Are there any restrictions or rules for this to achieve the "best" success when a husband and wife agree to do a 90 day hard mode challenge together? Since I have abstained from P&M, I have had no "arousing" thoughts except for my wife. After confessing to her, and now that I am back home, we started the 90 day hard mode reboot. She got to the point where she wanted to touch more. So, knowing that we have agreed not to M or O, we have done more "heavy" snuggling. No making out, always with clothed breasts and genitals. My brain knows that O is not coming, but it is still an exciting and enjoyable time. Is this type of thing something that should be avoided? Or minimized (take a day or days off)? Or just a personal choice? Just wondering what those who have gone through something similar before have experienced or suggest.
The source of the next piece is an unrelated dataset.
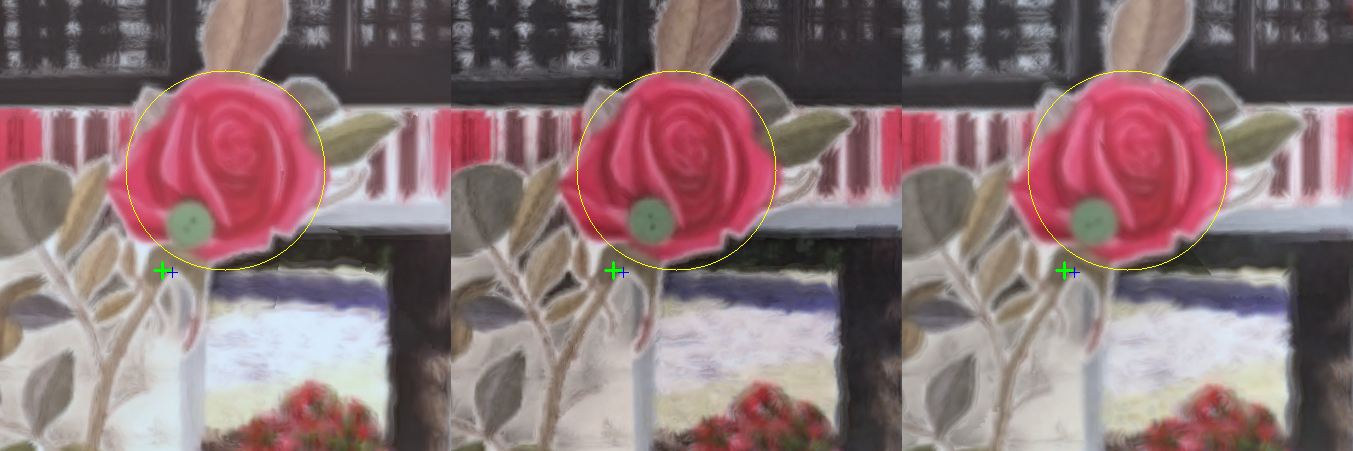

Thanks.
When me and my SO abstained for our period of time, we did this. My LL is touch so I needed to be close to feel connected. He's doing a customized reboot though... For longer than 90 days, so we had to make certain things very specific. I guess it depends on what your rules are for your Reboot.
My personal belief is that Oing with your partner as long as you are with her and not fantasizing is good because it rewires your brain to her and not to porn. My SO and I are intimate, he only O's once a week to maximize his testosterone, but otherwise he focuses on me and it is great.
Bro this is exactly what you need--more intimacy. This is part of the rewiring process--getting rid of the porn sex and replacing it with real emotions and sensations. Keep that shit up and you'll be rebooting like a champ.
Look up karezza (slow sex) with eye contact to increase intimacy and rewire you to your partner. It is helping to save my marriage.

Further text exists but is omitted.